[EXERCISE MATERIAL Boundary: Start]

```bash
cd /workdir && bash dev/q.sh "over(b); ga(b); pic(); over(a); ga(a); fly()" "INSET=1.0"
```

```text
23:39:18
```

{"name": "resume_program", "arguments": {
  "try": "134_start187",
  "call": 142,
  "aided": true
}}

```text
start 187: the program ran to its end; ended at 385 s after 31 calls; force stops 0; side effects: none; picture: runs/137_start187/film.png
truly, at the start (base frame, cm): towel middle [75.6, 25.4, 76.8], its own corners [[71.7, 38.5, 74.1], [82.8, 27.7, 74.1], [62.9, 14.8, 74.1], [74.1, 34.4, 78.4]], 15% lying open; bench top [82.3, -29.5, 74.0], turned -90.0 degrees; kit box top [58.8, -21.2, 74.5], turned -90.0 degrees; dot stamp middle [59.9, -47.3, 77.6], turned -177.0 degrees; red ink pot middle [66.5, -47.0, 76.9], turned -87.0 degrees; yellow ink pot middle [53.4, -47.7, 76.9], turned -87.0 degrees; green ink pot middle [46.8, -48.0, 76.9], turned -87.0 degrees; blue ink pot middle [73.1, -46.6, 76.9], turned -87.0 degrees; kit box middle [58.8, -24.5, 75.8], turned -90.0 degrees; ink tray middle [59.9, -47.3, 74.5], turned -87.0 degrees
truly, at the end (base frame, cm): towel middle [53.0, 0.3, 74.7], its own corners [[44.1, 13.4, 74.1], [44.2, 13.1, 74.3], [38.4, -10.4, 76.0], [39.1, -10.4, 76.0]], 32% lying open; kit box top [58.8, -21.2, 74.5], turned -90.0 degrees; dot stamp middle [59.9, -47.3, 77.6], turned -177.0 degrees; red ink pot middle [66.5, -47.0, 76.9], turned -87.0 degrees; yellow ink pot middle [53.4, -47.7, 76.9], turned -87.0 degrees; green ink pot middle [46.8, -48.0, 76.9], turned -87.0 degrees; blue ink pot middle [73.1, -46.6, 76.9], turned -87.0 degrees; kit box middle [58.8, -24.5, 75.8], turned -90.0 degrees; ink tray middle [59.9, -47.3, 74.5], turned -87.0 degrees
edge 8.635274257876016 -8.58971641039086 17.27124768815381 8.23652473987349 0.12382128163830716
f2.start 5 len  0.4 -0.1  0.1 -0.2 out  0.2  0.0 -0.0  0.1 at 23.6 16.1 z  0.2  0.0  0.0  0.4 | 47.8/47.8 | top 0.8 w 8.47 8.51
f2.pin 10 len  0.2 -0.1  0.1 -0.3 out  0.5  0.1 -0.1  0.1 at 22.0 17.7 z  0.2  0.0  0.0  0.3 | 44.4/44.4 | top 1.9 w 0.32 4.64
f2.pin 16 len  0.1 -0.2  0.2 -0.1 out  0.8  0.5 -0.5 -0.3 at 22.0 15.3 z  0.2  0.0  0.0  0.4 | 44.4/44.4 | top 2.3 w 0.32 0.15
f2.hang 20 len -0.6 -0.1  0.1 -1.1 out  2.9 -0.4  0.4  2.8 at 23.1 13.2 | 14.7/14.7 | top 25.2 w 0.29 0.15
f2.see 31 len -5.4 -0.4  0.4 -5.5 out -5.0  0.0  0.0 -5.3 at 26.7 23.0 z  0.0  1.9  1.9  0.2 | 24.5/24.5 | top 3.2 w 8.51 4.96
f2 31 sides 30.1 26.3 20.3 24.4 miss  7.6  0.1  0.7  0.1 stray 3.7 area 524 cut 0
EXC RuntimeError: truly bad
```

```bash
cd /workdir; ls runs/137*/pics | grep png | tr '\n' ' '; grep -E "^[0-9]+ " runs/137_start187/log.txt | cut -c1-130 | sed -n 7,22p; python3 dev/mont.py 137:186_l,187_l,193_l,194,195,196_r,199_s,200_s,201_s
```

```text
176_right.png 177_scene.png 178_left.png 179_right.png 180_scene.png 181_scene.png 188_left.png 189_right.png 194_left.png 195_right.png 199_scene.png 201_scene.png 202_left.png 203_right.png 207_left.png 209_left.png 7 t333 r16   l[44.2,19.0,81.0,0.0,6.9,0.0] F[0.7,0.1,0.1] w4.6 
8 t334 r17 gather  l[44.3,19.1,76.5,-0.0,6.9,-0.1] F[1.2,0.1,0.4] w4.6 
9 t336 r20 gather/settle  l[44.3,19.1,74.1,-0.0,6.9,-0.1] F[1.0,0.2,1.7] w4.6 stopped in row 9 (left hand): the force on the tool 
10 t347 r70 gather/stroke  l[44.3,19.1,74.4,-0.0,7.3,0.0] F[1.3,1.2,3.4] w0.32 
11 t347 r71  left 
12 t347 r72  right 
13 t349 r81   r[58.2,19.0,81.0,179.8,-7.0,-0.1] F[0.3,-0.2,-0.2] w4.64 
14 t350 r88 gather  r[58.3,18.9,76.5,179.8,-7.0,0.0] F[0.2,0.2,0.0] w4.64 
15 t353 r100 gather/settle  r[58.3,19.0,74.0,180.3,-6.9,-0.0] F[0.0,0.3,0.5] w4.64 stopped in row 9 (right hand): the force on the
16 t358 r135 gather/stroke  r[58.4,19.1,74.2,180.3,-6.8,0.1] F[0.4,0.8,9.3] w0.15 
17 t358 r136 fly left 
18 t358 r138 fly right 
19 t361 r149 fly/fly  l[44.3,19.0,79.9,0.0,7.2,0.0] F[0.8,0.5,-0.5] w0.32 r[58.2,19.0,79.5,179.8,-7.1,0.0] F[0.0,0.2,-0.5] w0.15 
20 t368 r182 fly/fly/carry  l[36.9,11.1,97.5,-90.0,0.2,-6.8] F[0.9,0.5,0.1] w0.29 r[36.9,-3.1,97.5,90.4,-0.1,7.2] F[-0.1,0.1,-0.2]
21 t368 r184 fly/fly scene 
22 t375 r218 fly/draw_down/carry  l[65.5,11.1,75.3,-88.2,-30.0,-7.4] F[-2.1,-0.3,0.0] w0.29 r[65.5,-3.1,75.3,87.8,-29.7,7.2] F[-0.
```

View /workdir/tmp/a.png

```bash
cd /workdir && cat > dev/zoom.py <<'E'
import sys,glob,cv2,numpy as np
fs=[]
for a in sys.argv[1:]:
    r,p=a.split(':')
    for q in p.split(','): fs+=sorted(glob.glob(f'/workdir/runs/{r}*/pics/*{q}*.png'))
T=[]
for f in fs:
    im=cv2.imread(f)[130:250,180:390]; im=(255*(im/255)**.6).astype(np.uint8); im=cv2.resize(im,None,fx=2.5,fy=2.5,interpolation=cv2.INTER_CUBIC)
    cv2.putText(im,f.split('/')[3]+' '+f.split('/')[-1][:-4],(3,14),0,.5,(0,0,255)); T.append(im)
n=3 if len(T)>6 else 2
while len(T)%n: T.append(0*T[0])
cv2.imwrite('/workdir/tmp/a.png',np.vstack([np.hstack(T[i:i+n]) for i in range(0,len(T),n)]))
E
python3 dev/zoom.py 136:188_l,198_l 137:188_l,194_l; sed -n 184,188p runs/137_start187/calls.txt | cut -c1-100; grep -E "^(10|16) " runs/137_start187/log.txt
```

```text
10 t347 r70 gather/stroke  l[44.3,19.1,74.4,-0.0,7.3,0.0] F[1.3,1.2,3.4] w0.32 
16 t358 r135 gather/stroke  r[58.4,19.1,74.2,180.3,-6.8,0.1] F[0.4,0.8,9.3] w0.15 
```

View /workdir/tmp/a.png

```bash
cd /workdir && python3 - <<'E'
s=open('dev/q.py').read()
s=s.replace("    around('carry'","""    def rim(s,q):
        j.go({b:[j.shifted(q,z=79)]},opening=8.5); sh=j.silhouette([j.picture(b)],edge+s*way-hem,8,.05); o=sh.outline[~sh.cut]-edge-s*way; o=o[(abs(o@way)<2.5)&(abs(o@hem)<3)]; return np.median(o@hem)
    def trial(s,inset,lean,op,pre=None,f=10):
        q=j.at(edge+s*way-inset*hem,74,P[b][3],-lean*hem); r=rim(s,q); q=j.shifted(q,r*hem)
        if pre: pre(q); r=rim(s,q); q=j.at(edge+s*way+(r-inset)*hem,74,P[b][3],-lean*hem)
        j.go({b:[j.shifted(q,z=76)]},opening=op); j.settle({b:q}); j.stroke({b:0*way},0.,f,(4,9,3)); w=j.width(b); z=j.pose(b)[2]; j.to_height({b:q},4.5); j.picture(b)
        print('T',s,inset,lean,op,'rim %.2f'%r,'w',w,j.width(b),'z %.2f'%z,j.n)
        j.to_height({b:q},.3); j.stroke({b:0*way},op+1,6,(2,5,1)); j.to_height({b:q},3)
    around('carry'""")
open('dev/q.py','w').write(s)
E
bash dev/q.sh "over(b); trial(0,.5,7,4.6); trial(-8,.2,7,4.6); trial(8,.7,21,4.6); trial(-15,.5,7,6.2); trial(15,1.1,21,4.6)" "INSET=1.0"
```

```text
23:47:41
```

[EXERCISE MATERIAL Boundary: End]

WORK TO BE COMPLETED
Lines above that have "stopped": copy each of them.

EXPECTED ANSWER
9 t336 r20 gather/settle  l[44.3,19.1,74.1,-0.0,6.9,-0.1] F[1.0,0.2,1.7] w4.6 stopped in row 9 (left hand): the force on the tool 
15 t353 r100 gather/settle  r[58.3,19.0,74.0,180.3,-6.9,-0.0] F[0.0,0.3,0.5] w4.64 stopped in row 9 (right hand): the force on the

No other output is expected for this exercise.